The Bottom End Thins!!

There is a serial one-ply purchaser on the loose! Charity donations are piling up! Even the needy don't deserve this thinness! Go ahead--post your pun. I've heard plenty of laughs already. Smiles may now continue.

Apparently someone at work has been buying the wrong toilet paper.  We could not figure out where they housekeeper kept coming up with all the one-ply tissue.  It was collected and then we sent for more paper to be purchased.  This has been going on for quiet a few weeks.  Apparently, instead of buying the brands he was told to buy, he continued to buy other cheep brands.  We thought it was the housekeeper having a stash somewhere and it wasn't that at all!

I've been trying to figure out how to get that perfect amount to pull as much from the roll as I can to cover my hand generously without it being too big to clog the toilet.  This stuff needs to be used up so the new stuff that is bought can be used.  Nope, the new stuff bought was just as bad!  I mean really, this stuff is so thin I might as well be just using my hand!

My husband called it The Bottom End Thins and I thought that was so good it became the title of this post.  

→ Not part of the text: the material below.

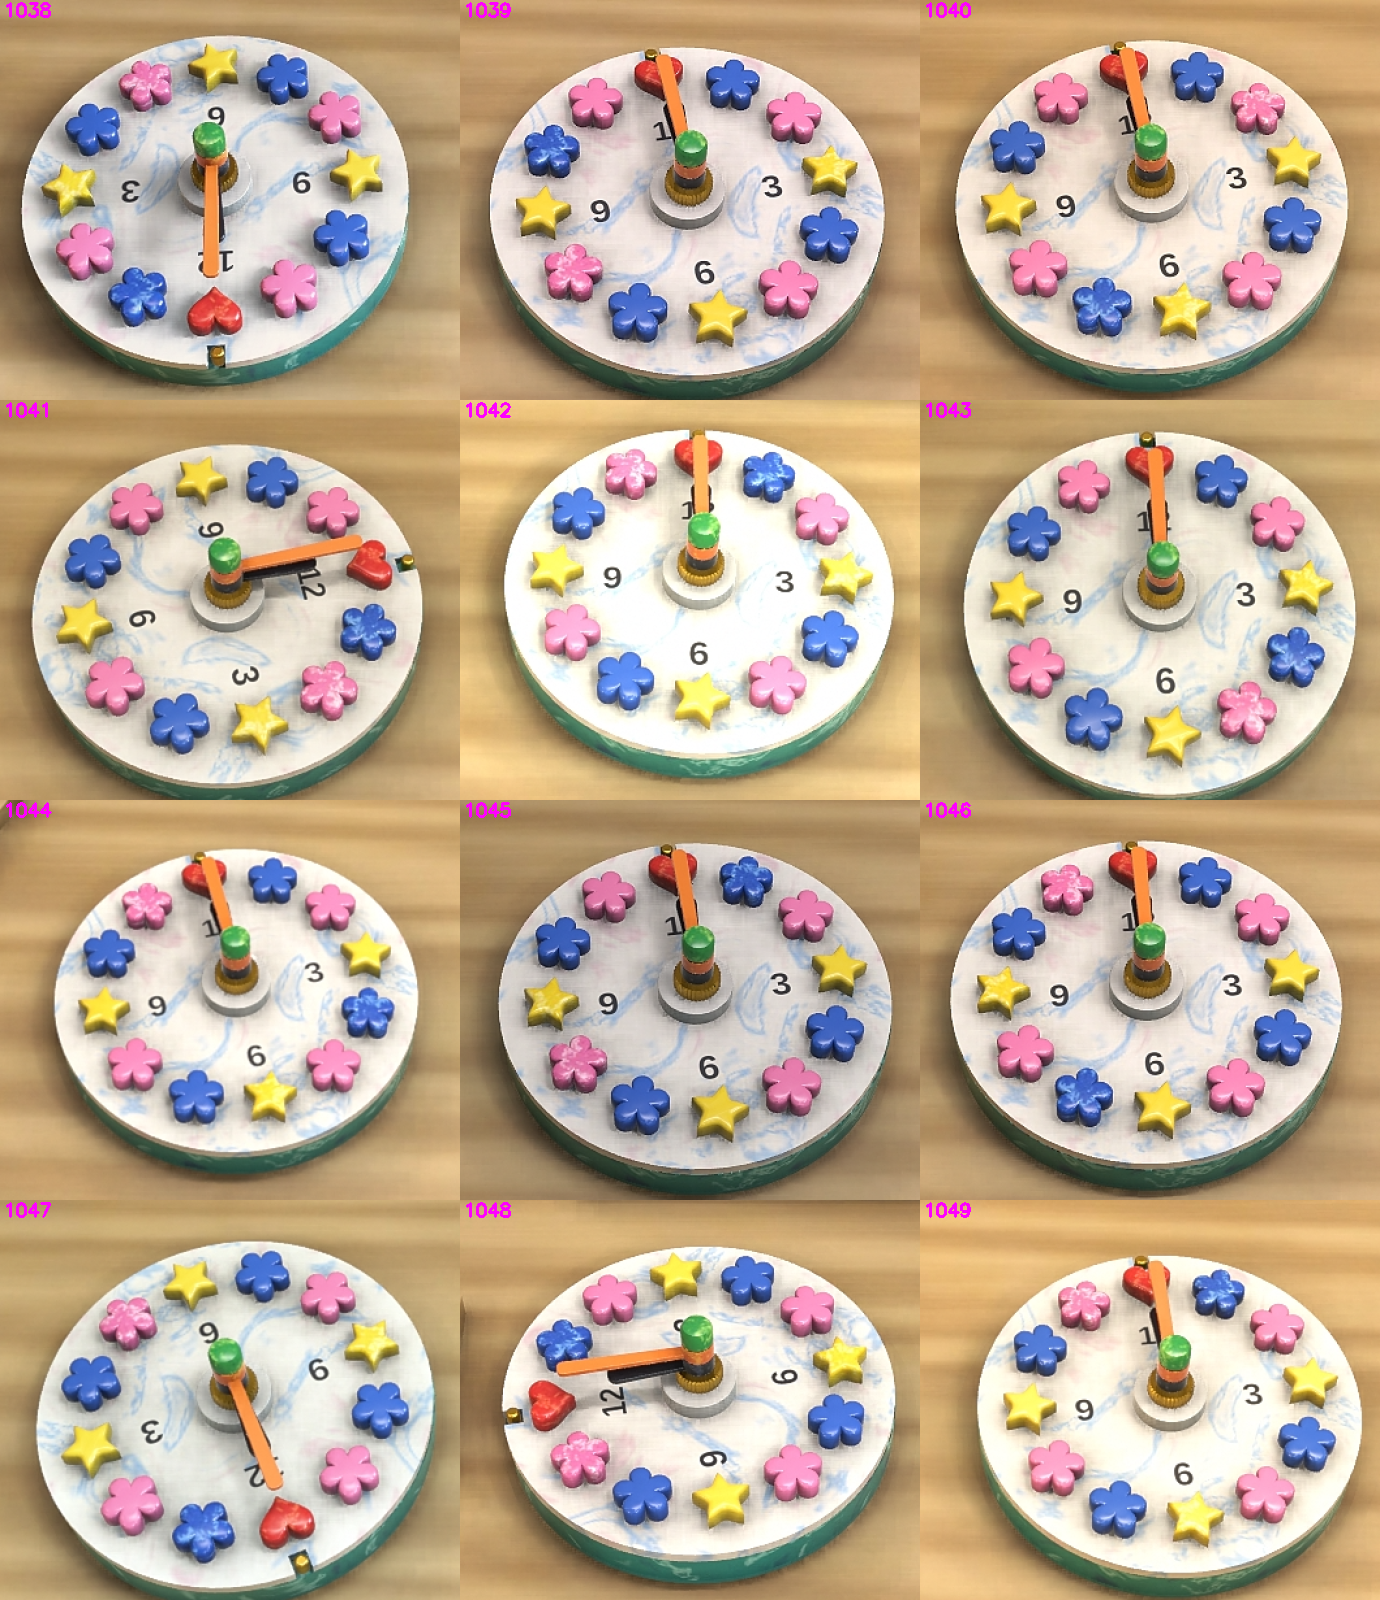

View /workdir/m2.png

I'd love to hear your "caption this" in the comments below.

Comments

Tammy said…
We use that Scott tp...giggle.
Joanne K said…
So you ALL need to TELL the Boss, and the accountant, and the housekeeper that EVERYONE uses just enough paper to keep their hands away from their business. It doesn't matter if it is the sleaziest one ply or the deluxe triple. it is still JUST ENOUGH.

The triple deluxe just shows that they VALUE you as members of the team.
PLUS it doesn't clog the pot so often, and that saves on plumber bills.

Only telling the boss, or the housekeeper won't help. They all need to know. If you have someone on staff that will say it out loud, at a staff meeting, it will surely work!